“Good. Then I can ask you about your night with Sabine.” I tried to steady my voice. Now he looked boxed in, as if the interrogation lamp hovering over me had swung to him.
“Great. Looking forward to it,” he said, stone-faced as he leapt off.
“And I’ll be looking forward to Friday,” I said more to myself than him, since he had already stormed out of the gateway.
“What’s Friday?” Connor ambled out the door, cereal bowl and spoon in his hand.
I told Connor what I had learned of the evening’s plans and how I knew, but managed to omit the part about seeing Lucian in person. Still, he warned: “Be careful with this one. A source like that is useful but not if he gets us killed. Got it?” I would be spending the morning at the community garden again but he gave me the afternoon off from tutoring. “Case the cemetery today. Find the best hiding spots.
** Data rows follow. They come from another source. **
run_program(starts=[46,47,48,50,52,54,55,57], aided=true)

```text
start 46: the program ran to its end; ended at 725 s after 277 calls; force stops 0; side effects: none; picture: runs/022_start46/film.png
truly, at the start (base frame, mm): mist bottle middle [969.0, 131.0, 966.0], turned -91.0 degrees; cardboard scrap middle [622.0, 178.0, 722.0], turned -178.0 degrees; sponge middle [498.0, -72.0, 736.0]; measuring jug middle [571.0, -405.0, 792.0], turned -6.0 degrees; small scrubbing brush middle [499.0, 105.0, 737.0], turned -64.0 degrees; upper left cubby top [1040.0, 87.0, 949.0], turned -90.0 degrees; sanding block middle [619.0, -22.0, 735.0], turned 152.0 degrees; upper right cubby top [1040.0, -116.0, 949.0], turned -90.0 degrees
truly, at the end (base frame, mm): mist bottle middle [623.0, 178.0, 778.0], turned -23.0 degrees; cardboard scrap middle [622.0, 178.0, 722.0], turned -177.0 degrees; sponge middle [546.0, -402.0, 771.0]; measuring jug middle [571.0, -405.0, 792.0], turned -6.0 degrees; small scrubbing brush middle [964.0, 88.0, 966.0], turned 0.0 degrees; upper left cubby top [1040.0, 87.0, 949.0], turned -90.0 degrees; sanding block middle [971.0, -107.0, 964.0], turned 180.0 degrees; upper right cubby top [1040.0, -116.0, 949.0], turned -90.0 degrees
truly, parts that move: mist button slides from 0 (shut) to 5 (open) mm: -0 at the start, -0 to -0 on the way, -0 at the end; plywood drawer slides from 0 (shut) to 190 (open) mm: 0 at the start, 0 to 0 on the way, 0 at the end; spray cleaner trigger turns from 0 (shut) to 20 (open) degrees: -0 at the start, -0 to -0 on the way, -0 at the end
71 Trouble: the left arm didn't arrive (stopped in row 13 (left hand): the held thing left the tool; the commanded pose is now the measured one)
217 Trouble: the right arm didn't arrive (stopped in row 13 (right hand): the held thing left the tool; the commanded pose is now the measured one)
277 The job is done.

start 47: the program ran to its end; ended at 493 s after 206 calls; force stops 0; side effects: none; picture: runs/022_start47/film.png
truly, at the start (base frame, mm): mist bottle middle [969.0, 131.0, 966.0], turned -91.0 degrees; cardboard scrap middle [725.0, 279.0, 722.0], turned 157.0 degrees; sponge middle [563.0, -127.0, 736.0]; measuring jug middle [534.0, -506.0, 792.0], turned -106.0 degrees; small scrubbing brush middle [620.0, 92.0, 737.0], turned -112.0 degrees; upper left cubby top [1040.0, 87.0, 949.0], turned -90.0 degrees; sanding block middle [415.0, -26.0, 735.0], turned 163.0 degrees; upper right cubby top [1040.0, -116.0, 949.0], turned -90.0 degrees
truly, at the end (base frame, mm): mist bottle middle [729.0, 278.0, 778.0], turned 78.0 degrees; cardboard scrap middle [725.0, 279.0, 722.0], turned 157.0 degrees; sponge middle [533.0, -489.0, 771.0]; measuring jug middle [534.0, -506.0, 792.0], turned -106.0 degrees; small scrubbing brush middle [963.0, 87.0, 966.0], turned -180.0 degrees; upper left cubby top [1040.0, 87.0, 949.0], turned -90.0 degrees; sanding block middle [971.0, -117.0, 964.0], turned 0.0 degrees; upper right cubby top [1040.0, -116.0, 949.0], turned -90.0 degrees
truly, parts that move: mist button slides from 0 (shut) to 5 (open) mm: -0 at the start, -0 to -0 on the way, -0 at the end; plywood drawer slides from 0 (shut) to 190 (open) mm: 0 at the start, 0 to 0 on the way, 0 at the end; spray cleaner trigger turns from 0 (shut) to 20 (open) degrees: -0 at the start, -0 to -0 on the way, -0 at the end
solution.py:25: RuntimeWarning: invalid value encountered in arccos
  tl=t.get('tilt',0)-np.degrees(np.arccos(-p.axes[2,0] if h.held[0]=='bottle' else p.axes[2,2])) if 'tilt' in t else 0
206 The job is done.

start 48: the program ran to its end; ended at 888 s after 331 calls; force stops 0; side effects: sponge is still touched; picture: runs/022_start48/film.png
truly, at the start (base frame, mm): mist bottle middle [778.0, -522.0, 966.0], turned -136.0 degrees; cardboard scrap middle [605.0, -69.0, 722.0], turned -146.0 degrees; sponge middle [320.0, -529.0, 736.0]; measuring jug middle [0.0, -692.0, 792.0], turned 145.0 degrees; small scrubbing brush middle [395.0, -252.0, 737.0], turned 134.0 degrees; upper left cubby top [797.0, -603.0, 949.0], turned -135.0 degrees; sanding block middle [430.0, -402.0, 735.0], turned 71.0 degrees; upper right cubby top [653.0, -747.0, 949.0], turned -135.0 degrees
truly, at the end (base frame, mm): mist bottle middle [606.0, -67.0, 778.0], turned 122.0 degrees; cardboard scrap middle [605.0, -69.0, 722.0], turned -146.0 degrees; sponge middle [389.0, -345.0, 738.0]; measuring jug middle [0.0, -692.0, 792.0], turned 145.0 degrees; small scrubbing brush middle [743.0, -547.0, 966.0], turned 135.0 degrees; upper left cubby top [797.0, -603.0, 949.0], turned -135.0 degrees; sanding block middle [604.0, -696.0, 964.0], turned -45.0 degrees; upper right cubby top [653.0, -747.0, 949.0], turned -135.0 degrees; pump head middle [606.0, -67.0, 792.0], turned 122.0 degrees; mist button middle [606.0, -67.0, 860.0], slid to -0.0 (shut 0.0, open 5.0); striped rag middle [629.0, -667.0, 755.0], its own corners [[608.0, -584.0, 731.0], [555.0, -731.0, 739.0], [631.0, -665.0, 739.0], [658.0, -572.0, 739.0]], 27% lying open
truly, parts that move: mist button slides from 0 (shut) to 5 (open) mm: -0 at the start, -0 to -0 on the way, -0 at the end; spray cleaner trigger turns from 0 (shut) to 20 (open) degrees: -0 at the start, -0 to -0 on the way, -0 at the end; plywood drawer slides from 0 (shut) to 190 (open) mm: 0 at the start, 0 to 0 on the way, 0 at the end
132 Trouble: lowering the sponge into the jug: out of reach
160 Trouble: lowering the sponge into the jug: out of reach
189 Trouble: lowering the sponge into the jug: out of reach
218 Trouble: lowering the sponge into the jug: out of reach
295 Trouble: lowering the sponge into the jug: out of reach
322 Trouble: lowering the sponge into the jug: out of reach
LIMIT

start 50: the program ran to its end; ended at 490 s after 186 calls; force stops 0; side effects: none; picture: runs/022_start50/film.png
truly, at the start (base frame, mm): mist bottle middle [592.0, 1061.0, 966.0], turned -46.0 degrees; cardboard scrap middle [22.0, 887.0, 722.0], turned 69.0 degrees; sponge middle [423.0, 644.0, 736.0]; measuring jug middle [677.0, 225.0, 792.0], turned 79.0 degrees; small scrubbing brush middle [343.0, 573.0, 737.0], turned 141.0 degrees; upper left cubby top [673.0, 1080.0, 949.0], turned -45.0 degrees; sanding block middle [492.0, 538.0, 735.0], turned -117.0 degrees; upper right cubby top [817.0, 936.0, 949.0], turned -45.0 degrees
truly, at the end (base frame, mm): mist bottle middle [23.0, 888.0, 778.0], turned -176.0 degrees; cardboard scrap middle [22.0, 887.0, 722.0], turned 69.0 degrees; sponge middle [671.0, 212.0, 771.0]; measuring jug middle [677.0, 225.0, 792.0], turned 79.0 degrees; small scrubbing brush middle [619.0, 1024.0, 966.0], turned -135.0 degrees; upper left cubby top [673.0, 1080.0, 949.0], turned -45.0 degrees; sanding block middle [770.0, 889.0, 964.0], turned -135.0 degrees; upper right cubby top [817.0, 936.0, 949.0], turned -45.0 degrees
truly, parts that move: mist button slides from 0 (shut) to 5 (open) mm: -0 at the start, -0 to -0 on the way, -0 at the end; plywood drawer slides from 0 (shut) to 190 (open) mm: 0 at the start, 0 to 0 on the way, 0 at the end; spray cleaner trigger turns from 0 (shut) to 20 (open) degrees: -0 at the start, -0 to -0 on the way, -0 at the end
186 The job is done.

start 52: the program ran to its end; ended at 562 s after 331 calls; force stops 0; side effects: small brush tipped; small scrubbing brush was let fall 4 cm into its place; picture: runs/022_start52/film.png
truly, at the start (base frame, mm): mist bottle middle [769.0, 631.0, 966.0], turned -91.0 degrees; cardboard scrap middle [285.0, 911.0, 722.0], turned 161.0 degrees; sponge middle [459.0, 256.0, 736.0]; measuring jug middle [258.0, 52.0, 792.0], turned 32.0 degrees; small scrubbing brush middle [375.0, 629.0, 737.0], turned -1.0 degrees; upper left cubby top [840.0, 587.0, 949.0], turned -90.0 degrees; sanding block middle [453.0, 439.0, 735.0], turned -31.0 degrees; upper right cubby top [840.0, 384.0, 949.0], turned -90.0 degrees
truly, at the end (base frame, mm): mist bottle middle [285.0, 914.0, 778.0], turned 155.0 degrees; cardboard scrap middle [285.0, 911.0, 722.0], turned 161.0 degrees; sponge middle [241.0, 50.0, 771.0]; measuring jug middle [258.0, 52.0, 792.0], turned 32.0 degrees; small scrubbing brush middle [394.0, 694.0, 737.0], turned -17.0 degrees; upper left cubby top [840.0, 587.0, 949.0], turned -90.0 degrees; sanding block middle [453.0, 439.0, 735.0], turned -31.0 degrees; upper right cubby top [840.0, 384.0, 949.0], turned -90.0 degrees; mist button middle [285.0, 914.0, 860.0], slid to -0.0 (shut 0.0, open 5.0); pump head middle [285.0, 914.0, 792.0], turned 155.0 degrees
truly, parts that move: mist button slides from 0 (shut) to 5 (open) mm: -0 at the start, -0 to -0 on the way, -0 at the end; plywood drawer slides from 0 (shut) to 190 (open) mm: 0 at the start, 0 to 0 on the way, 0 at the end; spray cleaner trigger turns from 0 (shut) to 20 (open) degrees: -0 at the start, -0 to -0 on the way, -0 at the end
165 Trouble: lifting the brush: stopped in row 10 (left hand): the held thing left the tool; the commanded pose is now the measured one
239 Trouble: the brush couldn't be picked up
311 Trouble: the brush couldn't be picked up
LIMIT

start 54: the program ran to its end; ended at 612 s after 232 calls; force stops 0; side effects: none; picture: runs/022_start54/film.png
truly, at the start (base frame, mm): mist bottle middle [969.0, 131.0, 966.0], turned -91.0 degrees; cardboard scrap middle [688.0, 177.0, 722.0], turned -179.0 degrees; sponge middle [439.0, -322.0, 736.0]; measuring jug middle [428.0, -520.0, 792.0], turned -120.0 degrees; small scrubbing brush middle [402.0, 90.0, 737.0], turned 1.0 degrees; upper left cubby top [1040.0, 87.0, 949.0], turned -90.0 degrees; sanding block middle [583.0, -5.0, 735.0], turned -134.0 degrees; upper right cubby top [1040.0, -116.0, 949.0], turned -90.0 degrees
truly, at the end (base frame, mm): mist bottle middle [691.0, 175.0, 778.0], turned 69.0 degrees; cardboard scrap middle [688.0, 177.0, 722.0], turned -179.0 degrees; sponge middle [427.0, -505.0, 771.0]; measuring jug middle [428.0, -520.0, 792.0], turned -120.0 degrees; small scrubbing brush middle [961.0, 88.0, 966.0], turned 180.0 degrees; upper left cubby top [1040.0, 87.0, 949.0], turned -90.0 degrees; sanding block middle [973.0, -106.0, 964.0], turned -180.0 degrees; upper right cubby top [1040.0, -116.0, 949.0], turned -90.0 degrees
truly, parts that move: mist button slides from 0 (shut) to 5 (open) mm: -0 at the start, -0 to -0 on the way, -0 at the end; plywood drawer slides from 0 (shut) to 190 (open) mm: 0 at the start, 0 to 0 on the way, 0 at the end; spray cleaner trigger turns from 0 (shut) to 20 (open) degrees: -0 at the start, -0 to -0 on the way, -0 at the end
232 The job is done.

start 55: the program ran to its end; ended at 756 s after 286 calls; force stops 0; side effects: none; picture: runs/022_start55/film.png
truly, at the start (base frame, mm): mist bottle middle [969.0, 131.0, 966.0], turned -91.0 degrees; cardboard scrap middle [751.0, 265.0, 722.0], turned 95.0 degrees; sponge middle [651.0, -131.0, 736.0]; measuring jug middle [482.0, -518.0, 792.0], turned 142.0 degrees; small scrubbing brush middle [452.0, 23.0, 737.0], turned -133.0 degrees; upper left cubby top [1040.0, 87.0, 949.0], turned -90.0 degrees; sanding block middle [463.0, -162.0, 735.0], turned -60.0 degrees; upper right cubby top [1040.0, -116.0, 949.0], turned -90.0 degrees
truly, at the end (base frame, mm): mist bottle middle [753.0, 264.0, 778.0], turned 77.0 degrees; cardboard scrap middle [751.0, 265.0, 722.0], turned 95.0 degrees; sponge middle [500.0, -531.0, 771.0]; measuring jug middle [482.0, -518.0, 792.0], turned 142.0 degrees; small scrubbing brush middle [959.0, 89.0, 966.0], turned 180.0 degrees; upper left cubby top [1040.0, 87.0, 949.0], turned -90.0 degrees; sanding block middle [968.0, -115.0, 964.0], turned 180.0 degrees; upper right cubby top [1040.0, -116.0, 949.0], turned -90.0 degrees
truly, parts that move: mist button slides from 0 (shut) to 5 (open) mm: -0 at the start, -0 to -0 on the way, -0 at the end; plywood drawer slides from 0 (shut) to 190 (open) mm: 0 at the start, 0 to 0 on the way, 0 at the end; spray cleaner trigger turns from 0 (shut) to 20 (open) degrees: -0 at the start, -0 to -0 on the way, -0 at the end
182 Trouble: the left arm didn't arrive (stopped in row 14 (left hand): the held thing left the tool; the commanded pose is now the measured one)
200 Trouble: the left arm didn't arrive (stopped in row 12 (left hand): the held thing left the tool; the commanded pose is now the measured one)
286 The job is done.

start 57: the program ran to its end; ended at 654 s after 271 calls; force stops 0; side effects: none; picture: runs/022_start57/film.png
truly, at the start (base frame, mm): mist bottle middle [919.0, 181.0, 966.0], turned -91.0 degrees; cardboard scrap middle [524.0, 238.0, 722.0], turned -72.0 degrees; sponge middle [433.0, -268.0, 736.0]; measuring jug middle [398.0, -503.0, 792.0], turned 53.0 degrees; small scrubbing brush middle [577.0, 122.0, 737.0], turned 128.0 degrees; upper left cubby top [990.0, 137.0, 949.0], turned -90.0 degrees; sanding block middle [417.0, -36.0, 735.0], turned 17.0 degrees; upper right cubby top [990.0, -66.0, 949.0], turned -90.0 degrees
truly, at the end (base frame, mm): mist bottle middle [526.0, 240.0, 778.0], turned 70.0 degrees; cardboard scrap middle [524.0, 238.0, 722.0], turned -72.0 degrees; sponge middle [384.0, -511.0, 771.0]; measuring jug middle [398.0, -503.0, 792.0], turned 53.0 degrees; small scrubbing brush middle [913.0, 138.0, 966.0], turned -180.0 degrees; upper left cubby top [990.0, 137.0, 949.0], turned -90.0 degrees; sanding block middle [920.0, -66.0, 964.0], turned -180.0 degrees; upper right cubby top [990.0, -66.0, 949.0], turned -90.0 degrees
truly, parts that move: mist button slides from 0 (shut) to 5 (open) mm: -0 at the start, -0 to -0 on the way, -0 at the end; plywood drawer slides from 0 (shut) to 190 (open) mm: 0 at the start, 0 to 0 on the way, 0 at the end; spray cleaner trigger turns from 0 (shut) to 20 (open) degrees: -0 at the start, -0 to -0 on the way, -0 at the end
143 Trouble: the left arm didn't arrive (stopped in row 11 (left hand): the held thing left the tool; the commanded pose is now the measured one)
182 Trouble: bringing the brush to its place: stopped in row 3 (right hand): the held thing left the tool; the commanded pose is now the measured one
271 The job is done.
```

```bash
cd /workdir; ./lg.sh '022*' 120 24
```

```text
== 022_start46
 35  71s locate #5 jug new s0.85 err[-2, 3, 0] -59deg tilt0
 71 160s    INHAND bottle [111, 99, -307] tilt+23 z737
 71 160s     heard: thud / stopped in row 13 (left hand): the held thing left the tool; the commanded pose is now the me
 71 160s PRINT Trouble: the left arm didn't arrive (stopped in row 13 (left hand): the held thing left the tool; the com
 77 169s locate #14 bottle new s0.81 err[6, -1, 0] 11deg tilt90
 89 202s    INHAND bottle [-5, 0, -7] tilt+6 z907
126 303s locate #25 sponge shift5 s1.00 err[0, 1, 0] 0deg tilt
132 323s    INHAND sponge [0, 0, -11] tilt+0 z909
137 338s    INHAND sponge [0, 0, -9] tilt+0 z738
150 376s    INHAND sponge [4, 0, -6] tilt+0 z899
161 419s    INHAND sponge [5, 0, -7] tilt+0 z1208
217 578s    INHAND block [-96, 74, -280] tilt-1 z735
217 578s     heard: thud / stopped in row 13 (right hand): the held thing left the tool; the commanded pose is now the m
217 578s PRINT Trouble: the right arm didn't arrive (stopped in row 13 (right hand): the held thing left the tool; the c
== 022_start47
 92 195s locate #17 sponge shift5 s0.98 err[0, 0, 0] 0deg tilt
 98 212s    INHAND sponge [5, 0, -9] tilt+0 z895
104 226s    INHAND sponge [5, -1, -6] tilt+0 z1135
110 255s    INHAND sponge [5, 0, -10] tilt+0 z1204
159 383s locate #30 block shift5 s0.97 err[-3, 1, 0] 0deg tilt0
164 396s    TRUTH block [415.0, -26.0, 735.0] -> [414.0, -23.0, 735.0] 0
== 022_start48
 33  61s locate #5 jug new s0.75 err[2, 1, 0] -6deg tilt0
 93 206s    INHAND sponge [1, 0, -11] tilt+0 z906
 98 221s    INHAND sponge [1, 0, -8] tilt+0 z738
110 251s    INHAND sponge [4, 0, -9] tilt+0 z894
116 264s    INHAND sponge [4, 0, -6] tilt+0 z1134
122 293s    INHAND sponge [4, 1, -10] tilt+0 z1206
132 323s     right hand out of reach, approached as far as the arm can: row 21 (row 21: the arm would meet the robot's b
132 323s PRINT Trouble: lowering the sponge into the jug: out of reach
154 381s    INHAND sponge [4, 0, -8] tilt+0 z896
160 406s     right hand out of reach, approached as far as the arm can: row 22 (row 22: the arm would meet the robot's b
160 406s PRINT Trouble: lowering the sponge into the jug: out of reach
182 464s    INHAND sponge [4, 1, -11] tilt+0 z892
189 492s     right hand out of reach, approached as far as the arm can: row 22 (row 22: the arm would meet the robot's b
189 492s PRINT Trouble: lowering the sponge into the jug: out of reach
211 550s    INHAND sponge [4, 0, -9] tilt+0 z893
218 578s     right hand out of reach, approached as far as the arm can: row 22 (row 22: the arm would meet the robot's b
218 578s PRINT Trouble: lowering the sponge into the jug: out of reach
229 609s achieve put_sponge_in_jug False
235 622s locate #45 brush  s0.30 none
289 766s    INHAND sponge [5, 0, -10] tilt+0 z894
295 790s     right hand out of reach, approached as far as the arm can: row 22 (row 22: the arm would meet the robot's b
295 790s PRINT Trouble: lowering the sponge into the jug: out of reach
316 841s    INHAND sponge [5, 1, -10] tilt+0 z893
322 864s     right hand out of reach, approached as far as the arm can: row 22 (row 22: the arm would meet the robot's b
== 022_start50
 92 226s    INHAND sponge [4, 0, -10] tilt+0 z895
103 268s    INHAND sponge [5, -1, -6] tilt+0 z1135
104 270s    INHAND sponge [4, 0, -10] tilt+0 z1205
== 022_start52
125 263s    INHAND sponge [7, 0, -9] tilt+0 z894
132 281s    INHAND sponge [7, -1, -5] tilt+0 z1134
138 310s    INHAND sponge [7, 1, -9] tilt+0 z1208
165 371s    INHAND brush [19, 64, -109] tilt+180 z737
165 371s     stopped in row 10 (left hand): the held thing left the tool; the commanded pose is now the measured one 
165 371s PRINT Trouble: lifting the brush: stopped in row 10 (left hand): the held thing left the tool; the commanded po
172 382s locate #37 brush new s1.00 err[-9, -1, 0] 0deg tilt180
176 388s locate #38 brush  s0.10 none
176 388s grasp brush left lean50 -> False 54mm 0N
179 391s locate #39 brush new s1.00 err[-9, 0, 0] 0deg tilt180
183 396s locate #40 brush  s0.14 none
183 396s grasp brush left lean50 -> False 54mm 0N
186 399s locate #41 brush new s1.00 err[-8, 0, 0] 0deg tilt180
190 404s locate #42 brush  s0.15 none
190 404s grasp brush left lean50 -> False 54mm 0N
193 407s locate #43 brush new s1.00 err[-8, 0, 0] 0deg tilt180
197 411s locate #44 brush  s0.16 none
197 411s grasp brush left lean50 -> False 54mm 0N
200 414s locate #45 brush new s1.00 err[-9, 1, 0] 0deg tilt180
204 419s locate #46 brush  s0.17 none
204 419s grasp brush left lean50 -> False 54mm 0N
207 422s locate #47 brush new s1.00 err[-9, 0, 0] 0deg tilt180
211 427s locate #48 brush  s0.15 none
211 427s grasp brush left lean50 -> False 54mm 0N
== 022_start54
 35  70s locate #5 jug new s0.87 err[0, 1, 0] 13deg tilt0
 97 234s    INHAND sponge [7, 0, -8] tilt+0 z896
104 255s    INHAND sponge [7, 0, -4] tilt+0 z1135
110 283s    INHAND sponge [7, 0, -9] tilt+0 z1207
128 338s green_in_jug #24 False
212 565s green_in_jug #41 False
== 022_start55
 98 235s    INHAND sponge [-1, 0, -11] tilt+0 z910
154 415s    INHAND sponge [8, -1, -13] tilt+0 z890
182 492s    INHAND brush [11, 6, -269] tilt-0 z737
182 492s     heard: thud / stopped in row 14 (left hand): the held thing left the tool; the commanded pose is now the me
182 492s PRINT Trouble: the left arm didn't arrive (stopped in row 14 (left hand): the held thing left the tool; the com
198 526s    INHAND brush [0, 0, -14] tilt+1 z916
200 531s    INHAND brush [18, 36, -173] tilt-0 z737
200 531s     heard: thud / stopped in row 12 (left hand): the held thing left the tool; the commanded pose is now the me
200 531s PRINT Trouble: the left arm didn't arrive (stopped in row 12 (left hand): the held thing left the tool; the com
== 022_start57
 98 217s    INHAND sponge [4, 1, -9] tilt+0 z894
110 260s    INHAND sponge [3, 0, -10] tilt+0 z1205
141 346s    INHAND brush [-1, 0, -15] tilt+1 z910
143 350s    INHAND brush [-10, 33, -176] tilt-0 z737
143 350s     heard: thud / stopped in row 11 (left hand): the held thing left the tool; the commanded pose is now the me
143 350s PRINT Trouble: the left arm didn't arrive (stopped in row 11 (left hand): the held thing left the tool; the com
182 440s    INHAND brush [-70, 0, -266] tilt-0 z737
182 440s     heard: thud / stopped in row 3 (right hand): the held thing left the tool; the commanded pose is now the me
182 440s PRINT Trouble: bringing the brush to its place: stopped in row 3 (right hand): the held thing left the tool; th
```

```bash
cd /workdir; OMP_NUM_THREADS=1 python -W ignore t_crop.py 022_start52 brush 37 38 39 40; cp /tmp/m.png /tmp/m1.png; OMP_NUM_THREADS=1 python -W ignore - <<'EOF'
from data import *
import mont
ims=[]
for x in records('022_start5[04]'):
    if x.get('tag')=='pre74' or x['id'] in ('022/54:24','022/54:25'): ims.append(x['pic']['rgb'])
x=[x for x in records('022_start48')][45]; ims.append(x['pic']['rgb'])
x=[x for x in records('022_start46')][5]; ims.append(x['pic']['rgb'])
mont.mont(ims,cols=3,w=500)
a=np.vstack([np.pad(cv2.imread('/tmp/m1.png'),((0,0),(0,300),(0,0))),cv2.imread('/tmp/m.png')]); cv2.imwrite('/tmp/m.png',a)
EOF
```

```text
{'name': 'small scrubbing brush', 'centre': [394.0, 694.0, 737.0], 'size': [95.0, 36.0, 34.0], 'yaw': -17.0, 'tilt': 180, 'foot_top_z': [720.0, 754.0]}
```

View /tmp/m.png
You’ll go in pairs Friday,” he ordered.
I had a few minutes before meeting Dante, so I leapt down, landing on solid footing, and let myself out the gate to wait on the sidewalk. I couldn’t resist roaming next door. Lance was in there now, brooding no doubt, but as I stood, staring down the place again, last night came flooding back. I felt a blush rise, coloring my cheeks. My eyes swept the porch, a last look before going, and noticed the window had been left open; beneath it, hiding under some scraps of wood, lay a bouquet.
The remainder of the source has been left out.